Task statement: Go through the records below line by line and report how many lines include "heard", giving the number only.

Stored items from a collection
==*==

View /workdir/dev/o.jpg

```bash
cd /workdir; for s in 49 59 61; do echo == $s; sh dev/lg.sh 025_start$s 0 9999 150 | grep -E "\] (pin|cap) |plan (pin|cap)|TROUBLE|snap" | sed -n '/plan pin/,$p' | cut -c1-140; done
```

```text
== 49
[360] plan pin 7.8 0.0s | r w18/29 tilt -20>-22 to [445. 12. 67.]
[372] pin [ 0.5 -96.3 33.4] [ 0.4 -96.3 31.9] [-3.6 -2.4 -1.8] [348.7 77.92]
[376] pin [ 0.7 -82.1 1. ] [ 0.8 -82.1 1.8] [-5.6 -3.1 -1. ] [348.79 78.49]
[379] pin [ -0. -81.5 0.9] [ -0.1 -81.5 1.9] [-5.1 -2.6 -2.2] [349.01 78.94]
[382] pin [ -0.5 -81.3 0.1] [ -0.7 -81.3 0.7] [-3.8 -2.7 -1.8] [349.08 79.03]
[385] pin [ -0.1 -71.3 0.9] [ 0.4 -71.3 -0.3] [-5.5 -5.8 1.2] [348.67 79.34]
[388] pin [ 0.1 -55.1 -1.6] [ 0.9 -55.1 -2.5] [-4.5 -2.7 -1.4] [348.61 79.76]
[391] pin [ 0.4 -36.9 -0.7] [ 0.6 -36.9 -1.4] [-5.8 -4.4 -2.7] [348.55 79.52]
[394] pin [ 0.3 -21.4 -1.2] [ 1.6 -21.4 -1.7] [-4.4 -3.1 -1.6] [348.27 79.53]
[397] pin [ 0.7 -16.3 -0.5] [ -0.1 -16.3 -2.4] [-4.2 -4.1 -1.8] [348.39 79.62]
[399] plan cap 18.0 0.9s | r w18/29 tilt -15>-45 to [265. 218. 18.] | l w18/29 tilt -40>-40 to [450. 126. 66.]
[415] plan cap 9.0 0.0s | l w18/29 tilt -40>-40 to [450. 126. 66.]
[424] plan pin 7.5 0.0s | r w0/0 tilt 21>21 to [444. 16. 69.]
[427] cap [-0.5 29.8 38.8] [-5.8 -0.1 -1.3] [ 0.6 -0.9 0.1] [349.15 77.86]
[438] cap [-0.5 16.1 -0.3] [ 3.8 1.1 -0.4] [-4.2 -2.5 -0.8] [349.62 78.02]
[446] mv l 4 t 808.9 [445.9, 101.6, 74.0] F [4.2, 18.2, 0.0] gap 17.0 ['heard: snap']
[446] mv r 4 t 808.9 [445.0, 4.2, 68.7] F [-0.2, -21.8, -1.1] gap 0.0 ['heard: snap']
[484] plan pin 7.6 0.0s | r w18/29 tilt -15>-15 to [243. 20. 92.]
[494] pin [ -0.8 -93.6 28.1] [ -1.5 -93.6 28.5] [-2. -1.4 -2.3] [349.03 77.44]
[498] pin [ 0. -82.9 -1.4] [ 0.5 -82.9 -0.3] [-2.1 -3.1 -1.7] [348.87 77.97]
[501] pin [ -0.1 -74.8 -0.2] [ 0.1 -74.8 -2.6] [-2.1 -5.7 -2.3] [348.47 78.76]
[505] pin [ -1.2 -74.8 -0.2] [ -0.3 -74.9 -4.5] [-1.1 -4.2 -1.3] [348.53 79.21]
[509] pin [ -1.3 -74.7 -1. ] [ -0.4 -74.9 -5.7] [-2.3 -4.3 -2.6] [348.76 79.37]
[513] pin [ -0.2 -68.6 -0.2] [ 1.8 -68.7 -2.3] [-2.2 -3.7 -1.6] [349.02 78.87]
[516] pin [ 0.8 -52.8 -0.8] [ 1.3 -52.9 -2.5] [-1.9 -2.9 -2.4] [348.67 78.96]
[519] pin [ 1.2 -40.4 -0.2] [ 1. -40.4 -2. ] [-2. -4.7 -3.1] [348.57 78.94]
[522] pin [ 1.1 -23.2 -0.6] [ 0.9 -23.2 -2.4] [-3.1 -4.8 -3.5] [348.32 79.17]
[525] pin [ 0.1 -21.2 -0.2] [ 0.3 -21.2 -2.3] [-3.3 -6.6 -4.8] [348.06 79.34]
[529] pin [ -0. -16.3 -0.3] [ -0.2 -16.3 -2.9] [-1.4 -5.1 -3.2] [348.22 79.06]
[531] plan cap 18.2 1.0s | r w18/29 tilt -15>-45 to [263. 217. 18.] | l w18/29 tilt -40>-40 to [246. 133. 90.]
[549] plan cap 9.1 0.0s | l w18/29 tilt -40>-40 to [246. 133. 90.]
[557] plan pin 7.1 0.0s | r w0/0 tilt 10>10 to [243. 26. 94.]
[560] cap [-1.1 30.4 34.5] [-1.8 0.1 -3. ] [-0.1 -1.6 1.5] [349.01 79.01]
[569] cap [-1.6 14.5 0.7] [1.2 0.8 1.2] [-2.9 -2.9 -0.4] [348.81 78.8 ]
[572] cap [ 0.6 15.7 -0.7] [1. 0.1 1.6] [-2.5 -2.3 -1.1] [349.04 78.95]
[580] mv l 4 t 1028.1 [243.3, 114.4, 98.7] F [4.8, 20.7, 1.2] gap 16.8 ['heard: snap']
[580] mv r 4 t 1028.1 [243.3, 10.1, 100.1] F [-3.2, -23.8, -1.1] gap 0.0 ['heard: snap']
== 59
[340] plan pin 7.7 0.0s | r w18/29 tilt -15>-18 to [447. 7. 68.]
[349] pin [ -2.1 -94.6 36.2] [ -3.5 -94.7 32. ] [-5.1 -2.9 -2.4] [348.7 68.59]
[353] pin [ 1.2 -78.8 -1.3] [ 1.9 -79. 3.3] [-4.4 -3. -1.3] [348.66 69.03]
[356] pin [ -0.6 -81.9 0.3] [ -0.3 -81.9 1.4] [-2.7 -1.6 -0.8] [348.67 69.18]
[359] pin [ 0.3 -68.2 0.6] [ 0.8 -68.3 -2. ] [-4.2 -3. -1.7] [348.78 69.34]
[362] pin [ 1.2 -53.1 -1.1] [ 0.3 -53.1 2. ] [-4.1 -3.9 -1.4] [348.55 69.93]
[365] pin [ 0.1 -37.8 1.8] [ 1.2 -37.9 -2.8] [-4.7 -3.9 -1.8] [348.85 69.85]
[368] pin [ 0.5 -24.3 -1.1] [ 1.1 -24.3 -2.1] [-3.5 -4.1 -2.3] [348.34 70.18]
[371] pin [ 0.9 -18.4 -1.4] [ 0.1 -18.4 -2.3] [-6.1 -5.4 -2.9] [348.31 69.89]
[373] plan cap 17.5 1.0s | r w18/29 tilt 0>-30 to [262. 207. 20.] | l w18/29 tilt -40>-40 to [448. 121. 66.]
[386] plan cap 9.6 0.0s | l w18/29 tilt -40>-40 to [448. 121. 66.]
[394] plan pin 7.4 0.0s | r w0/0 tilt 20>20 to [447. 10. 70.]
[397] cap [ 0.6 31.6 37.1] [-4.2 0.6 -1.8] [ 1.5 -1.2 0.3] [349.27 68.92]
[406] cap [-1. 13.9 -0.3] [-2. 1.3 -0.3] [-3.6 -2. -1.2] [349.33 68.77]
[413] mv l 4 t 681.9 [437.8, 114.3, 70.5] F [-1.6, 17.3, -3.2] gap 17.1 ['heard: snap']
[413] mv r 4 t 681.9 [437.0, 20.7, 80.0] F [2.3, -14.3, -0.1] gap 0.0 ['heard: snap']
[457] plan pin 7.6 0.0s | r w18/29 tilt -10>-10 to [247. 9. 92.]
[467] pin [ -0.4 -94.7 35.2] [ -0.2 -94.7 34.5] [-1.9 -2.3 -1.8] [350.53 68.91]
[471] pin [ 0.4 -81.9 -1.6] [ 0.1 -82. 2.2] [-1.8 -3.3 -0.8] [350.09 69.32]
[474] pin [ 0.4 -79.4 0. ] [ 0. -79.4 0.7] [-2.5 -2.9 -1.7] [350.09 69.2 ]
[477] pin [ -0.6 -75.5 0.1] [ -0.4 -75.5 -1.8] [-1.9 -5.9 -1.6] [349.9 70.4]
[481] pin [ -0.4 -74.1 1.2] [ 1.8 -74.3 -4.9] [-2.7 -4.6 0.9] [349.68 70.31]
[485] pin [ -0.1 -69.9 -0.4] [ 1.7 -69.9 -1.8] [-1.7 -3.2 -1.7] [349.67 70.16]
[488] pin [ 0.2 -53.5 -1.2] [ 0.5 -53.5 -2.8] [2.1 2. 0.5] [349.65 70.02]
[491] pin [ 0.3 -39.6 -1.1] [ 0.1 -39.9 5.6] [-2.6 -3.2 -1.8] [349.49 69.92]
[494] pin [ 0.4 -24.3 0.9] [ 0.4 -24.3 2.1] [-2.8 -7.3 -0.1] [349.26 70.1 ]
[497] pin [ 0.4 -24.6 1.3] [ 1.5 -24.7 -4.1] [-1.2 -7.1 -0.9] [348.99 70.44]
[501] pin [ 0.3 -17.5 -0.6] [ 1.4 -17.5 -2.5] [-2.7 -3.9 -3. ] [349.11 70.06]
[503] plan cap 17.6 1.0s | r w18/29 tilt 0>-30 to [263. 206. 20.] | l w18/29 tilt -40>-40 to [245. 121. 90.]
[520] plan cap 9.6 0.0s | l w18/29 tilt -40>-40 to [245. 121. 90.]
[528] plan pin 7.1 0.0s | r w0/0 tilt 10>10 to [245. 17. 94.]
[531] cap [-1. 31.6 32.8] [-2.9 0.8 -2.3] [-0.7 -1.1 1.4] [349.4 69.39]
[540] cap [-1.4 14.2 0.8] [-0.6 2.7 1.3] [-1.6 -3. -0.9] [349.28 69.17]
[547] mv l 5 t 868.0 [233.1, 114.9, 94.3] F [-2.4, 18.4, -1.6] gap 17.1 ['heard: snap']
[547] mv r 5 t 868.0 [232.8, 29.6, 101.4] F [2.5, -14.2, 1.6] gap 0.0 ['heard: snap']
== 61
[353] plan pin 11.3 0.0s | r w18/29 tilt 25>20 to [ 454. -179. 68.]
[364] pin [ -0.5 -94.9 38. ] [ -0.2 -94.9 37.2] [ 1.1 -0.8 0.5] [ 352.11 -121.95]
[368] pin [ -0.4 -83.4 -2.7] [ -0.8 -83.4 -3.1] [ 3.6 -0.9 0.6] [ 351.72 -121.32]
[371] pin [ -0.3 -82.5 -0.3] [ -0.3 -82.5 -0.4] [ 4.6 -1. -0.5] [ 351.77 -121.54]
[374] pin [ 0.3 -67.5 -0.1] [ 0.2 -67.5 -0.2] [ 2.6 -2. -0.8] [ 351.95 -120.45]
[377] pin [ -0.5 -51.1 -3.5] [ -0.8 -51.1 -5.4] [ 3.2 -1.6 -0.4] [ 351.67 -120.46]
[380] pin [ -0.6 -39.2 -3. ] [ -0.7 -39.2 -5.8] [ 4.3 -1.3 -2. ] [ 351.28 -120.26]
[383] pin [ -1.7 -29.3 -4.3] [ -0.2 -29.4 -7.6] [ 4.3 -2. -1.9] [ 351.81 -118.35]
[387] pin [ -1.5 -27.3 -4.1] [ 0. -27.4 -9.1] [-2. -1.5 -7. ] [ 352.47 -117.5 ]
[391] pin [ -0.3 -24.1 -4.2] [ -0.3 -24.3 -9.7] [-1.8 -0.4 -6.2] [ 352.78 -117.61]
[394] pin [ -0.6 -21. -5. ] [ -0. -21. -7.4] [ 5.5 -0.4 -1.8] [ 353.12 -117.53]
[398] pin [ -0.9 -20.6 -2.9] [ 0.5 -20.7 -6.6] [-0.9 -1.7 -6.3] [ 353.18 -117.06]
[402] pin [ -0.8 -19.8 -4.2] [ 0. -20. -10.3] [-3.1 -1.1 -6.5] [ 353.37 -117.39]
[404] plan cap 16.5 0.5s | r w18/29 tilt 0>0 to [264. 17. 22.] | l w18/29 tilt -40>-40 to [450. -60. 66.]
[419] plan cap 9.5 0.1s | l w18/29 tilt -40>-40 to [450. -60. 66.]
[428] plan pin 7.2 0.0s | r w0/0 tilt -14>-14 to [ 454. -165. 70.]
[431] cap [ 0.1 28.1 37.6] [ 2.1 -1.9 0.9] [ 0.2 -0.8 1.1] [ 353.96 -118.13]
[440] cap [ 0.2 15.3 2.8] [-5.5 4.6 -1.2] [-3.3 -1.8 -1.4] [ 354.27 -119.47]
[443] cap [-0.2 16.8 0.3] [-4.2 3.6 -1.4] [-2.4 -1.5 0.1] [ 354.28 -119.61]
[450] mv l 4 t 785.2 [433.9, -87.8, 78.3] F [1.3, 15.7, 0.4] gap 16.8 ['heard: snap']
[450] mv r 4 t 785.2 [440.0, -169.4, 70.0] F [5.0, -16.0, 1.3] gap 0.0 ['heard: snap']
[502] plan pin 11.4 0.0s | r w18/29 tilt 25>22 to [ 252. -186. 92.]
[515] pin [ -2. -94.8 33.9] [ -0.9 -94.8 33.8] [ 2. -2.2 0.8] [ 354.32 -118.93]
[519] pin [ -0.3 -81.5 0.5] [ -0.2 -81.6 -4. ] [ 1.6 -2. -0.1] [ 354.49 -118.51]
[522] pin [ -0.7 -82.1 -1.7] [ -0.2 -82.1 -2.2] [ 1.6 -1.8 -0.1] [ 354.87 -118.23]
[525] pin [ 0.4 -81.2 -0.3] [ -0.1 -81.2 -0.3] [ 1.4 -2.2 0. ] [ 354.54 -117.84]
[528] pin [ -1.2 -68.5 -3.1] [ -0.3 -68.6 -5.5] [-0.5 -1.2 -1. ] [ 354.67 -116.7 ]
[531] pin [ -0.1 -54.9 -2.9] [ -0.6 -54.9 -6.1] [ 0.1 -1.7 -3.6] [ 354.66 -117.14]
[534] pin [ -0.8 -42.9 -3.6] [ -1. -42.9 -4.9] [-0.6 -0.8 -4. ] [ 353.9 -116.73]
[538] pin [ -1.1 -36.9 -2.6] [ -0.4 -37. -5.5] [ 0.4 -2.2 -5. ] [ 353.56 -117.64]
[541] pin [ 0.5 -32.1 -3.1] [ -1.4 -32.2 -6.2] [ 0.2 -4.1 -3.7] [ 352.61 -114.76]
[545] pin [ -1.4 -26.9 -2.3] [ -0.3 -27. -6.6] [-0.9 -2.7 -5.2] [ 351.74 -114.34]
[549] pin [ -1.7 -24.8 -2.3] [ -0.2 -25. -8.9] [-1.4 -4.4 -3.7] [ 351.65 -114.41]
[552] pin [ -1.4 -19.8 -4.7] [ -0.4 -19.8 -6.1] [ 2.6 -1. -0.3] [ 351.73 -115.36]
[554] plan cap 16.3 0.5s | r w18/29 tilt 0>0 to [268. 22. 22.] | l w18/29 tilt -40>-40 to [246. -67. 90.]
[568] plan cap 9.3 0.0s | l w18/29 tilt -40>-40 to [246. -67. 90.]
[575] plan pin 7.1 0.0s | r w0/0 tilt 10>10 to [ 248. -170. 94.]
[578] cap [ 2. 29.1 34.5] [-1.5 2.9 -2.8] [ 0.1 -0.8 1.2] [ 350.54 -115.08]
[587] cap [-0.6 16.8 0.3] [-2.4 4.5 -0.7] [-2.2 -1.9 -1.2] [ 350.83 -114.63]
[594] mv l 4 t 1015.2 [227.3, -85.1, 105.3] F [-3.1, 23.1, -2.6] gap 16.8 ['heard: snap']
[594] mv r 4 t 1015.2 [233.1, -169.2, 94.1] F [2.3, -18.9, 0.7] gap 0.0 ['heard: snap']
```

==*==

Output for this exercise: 12